Time is passing into eternity, and it’s happening every day.
The Church marks the passing of time with the liturgical year, which makes each day bear more significance than simply another cycle of 24 hours. With the proclamation of the Gospel at daily Mass, the mysteries of the life of Christ are made present to sanctify our very lives. Yet, the Church extends her claim over the temporal even further: “The Liturgy of the Hours … is the daily prayer of the Church, marking the hours of each day and sanctifying the day with prayer.” Monks had a different name for the Liturgy of the Hours: opus Dei, or work of God. It is one realization of St. Paul’s exhortation to “pray without ceasing” (1 Thess 5:17) that still constitutes the hourly rhythm of the Church. In her wisdom, the Church provides a way for sanctifying every hour of one’s life, of allowing every minute of the day to be drawn up into the eternity of God through prayer.

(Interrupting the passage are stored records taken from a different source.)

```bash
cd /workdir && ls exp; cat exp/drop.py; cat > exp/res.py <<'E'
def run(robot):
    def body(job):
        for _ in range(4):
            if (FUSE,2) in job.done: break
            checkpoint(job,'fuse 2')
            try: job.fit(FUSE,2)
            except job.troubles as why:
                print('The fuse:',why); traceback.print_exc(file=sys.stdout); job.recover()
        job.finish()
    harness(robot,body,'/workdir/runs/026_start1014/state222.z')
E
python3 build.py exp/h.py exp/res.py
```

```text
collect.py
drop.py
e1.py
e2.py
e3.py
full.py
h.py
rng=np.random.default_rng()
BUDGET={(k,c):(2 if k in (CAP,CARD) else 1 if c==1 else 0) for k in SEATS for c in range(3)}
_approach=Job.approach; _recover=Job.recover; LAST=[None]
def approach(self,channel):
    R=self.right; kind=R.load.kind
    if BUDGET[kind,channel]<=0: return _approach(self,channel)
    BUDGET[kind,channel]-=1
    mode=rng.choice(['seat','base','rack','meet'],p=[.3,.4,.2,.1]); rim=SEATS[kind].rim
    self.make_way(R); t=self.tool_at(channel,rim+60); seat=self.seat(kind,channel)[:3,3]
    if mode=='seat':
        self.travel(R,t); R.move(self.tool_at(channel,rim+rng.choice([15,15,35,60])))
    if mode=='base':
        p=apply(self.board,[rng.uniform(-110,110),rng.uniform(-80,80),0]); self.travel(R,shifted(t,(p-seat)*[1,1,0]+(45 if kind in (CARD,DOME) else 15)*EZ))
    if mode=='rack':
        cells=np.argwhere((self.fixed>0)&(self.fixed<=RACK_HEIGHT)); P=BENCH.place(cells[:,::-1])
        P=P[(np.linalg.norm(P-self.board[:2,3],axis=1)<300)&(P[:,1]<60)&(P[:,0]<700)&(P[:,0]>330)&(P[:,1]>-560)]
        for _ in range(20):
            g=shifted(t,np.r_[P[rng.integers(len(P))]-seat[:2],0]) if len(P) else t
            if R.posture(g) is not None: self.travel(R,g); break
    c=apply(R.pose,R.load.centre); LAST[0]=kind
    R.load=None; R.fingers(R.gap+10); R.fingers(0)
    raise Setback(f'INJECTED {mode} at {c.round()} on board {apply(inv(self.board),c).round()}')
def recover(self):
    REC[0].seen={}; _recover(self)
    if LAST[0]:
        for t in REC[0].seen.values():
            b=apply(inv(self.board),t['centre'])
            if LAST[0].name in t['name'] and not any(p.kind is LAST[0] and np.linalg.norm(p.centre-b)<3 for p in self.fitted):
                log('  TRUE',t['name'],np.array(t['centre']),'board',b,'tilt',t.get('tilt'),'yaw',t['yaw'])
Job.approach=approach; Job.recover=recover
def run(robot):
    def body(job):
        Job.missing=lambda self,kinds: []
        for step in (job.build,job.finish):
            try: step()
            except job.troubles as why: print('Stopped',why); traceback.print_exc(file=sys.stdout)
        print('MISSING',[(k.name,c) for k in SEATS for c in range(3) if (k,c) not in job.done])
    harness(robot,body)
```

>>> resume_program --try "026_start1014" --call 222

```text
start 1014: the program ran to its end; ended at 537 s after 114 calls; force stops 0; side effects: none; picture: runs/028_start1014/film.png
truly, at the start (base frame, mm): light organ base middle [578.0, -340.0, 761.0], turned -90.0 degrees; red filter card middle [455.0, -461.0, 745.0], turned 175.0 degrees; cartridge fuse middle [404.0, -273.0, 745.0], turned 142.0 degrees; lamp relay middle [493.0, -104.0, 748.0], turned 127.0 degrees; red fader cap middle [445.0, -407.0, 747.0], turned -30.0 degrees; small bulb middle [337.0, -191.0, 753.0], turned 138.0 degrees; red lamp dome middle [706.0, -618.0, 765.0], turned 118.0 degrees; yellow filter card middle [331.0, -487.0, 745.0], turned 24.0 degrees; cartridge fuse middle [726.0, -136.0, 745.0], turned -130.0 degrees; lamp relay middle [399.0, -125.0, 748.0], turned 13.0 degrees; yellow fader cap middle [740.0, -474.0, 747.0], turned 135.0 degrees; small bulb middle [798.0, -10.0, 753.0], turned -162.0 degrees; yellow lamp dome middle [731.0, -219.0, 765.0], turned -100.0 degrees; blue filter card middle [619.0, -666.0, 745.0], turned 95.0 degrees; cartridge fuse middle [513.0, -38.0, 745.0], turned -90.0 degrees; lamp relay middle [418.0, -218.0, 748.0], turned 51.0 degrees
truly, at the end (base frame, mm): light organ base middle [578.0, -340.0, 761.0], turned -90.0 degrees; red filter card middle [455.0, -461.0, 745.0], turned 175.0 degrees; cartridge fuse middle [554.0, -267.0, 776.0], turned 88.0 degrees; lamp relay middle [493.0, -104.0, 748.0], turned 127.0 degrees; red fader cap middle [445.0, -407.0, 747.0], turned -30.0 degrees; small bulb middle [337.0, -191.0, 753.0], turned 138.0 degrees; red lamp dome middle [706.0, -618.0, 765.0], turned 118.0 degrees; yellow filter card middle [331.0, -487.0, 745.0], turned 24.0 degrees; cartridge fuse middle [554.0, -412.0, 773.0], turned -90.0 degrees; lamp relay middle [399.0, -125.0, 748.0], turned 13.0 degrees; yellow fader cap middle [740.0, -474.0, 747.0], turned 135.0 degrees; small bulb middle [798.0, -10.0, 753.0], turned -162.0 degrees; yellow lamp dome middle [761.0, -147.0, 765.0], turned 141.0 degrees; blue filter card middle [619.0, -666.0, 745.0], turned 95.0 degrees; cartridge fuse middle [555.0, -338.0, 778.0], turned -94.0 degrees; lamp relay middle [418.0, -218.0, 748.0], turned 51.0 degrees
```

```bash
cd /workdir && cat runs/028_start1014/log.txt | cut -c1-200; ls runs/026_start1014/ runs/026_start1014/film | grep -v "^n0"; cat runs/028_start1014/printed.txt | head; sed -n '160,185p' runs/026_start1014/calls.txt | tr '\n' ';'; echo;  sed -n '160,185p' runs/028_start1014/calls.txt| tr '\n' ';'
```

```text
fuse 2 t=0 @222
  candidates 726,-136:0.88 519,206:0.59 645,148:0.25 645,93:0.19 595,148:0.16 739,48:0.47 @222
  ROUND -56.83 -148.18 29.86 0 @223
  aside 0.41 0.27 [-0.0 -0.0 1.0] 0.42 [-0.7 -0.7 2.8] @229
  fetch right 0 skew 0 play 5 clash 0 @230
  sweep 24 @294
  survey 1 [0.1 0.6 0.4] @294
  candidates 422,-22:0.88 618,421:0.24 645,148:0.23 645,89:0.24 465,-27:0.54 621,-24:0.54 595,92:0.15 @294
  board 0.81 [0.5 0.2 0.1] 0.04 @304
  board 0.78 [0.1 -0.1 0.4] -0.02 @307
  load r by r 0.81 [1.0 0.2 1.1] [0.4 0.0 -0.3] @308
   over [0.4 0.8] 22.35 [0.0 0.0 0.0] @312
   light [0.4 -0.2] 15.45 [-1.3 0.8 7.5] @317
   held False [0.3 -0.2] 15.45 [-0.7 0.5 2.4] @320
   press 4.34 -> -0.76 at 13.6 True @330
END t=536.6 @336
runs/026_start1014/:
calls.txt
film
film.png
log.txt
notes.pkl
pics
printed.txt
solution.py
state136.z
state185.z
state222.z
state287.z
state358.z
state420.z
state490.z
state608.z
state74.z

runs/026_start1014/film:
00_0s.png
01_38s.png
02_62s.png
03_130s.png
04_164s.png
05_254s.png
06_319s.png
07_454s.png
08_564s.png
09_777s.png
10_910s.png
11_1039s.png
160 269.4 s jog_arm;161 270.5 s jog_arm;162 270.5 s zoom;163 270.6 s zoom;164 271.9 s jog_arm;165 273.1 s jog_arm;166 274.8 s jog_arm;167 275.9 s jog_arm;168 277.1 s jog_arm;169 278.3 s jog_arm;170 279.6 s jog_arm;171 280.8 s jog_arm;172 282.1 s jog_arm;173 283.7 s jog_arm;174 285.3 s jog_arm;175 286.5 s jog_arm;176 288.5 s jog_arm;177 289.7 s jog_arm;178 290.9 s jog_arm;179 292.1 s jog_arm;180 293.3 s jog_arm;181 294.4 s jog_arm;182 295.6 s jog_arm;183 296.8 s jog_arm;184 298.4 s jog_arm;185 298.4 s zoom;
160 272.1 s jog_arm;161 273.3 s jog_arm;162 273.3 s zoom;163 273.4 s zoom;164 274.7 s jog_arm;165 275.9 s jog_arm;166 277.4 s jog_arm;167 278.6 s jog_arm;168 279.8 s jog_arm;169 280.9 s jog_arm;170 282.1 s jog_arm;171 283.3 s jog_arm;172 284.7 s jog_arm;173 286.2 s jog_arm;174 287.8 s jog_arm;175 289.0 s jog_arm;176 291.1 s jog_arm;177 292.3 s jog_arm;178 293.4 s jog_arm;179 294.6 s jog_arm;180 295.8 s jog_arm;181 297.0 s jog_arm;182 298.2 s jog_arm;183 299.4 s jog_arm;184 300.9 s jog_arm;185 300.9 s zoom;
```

The Church has acknowledged another way of seeking sanctification in the hour-to-hour of one’s ordinary day-to-day life. She has done this by recognizing the special founding grace given in 1928 to St. Josemaría Escrivá, whose feast day we celebrate today. Although required to pray the Liturgy of the Hours as a priest, it does not seem that St. Josemaría named his new group—Opus Dei—from the ancient practice of the Church. Nonetheless, the similitude is evident. Saint Josemaría desired everyone—priests, celibate men and women, married couples—to participate in the Work, as St. Josemaría affectionately called his vision. As contemplatives in the middle of the world, they would sanctify their work by offering it to God. Members of the Work were to seek eternity in the midst of time. He once wrote:
I assure you, my sons and daughters, that when a Christian carries out with love the most insignificant everyday action, that action overflows with the transcendence of God. That is why I have told you repeatedly, and hammered away once and again on the idea that the Christian vocation consists of making heroic verse out of the prose of each day. Heaven and earth seem to merge, my sons and daughters, on the horizon. But where they really meet is in your hearts, when you sanctify your everyday lives. (Conversations 116)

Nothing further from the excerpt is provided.